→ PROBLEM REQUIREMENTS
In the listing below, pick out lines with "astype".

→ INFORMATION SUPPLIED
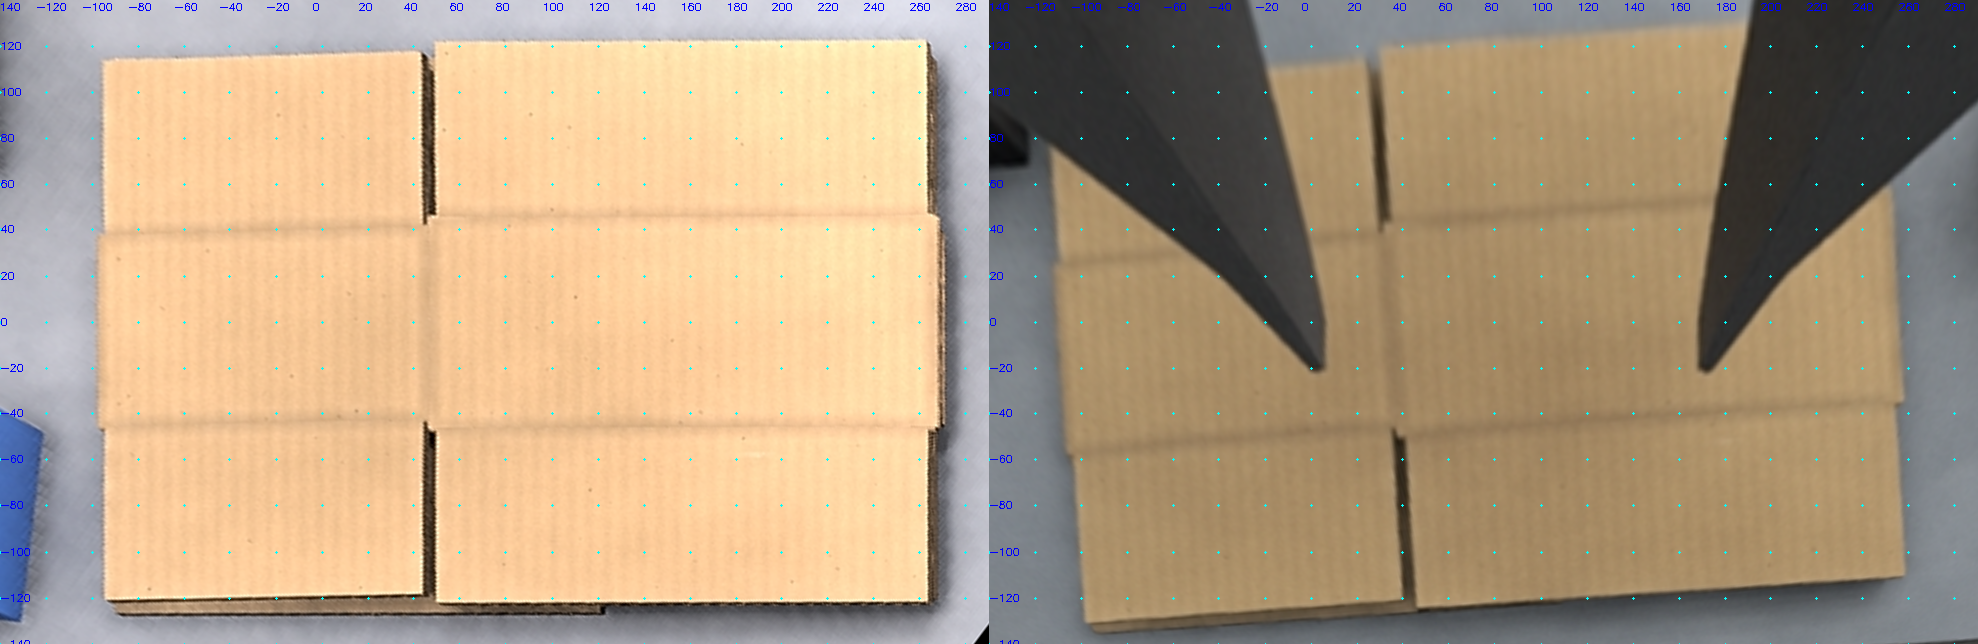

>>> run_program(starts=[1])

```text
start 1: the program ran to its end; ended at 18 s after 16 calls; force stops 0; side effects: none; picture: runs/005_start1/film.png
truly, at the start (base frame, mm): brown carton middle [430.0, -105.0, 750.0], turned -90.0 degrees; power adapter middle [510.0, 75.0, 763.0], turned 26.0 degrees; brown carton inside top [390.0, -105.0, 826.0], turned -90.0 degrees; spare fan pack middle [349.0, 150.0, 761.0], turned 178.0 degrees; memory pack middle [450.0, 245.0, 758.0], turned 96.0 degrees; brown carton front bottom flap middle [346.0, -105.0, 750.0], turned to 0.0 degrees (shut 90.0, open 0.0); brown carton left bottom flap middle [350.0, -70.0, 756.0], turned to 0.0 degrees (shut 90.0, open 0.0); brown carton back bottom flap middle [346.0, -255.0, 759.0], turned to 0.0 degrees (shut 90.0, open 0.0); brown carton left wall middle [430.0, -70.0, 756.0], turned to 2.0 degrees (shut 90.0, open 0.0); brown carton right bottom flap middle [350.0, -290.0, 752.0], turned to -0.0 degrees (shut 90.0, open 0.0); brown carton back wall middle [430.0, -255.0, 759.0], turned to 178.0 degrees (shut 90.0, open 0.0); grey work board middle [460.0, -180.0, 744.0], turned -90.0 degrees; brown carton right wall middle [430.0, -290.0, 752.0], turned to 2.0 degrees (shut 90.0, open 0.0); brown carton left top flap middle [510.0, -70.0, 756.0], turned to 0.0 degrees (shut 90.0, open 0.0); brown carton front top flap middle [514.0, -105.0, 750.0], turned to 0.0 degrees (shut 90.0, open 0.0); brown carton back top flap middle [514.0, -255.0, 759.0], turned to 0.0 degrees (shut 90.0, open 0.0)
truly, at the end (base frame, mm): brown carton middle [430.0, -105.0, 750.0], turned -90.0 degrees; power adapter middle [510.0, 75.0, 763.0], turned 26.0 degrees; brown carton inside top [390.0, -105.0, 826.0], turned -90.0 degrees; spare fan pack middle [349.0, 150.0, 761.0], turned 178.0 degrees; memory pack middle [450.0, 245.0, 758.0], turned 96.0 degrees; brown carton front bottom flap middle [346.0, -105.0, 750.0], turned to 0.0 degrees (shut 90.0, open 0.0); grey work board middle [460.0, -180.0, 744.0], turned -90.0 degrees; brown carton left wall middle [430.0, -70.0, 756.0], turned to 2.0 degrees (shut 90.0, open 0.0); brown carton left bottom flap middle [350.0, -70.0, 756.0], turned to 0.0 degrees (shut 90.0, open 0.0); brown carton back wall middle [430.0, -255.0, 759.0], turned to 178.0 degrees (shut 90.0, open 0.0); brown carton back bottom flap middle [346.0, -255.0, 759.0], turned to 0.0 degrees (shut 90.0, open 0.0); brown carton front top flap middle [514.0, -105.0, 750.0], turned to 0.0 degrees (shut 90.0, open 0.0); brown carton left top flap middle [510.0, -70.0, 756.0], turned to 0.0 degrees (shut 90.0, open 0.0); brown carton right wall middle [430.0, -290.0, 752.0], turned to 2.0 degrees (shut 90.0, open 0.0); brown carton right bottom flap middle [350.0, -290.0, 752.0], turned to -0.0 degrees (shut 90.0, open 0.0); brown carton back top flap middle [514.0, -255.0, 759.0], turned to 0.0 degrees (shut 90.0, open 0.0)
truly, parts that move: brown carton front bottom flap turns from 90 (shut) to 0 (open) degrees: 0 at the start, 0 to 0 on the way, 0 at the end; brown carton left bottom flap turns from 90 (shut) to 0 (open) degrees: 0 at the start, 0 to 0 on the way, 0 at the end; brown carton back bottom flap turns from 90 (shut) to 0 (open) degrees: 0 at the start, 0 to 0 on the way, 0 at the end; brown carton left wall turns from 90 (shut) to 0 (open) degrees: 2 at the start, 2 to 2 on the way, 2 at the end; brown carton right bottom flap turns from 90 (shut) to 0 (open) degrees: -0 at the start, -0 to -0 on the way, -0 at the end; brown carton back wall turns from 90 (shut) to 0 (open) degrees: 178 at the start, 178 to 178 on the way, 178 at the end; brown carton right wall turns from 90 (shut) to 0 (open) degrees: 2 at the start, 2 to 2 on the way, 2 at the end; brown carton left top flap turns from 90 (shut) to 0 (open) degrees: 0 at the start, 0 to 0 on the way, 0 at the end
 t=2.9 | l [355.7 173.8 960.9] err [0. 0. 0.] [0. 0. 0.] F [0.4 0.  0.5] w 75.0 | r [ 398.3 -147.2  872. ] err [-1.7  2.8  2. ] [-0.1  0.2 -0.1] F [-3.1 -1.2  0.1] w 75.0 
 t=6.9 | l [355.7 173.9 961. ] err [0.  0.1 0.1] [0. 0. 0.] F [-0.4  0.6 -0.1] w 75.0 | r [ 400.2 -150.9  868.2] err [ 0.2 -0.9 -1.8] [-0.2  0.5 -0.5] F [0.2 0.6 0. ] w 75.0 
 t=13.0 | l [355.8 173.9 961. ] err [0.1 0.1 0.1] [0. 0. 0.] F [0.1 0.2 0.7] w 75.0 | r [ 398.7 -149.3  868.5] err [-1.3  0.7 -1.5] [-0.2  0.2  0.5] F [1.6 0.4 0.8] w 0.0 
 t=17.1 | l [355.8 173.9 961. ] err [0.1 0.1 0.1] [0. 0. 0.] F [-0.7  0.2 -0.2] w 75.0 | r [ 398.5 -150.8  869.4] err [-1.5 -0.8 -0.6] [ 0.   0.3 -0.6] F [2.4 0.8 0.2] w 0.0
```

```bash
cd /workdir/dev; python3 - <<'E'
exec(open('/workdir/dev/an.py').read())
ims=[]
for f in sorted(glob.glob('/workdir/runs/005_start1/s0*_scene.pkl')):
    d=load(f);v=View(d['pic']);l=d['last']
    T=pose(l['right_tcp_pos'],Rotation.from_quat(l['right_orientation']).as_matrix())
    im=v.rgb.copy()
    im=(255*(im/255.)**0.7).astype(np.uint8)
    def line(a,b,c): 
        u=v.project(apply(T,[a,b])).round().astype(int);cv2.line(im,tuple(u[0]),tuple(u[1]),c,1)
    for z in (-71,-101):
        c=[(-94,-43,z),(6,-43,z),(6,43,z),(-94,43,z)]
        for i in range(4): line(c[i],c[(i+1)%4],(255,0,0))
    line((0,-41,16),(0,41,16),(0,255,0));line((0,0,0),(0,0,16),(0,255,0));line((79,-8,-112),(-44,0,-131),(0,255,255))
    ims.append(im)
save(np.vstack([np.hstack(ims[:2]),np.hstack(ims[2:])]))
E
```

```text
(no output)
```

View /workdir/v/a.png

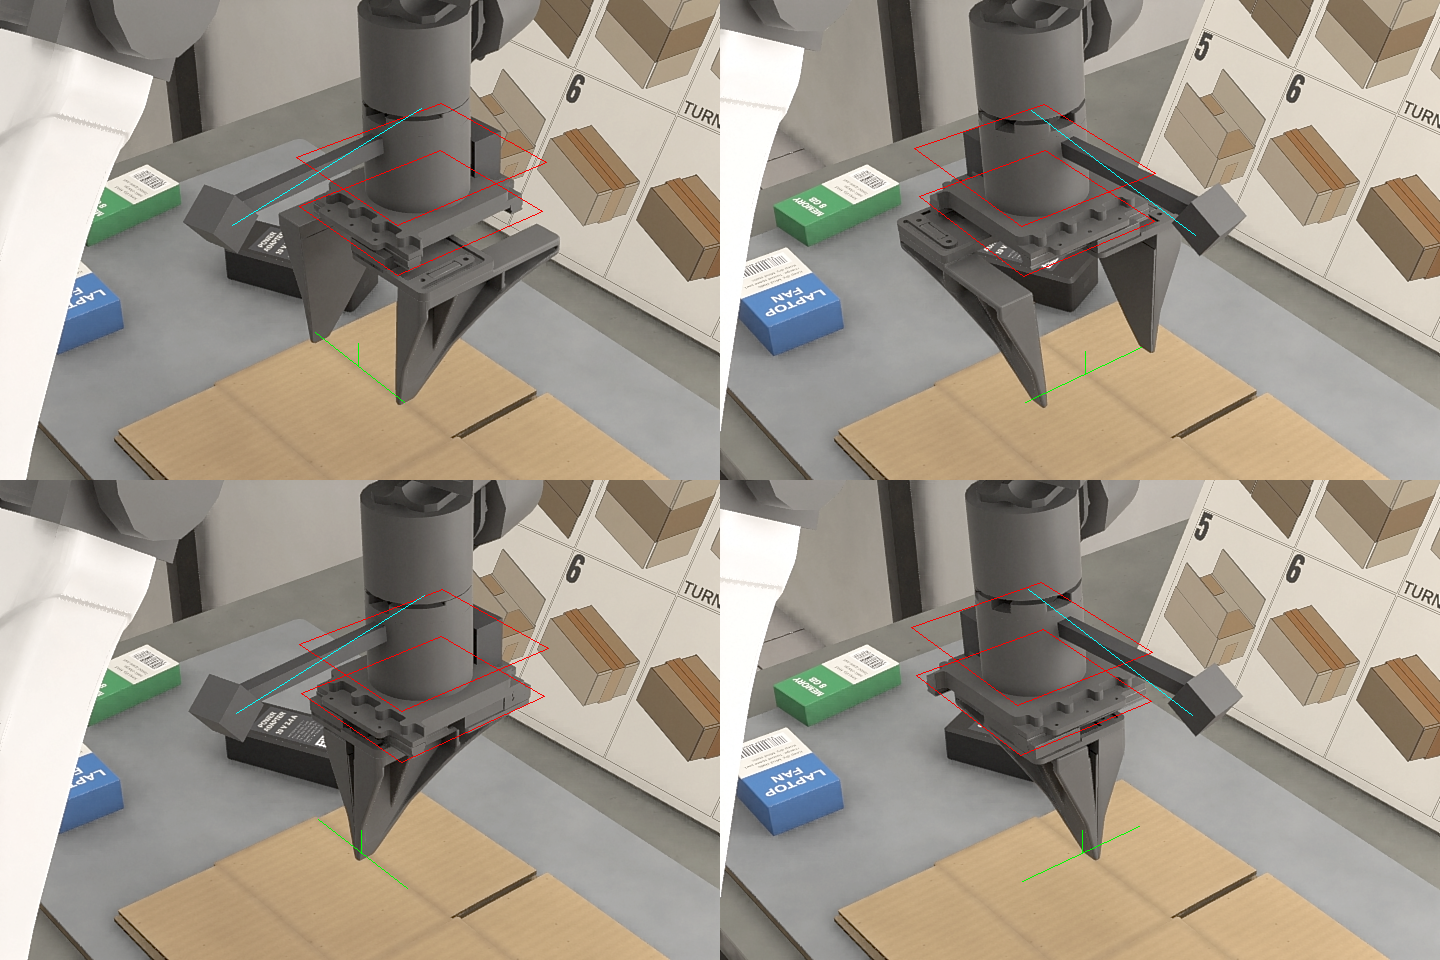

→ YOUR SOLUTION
    im=(255*(im/255.)**0.7).astype(np.uint8)
        u=v.project(apply(T,[a,b])).round().astype(int);cv2.line(im,tuple(u[0]),tuple(u[1]),c,1)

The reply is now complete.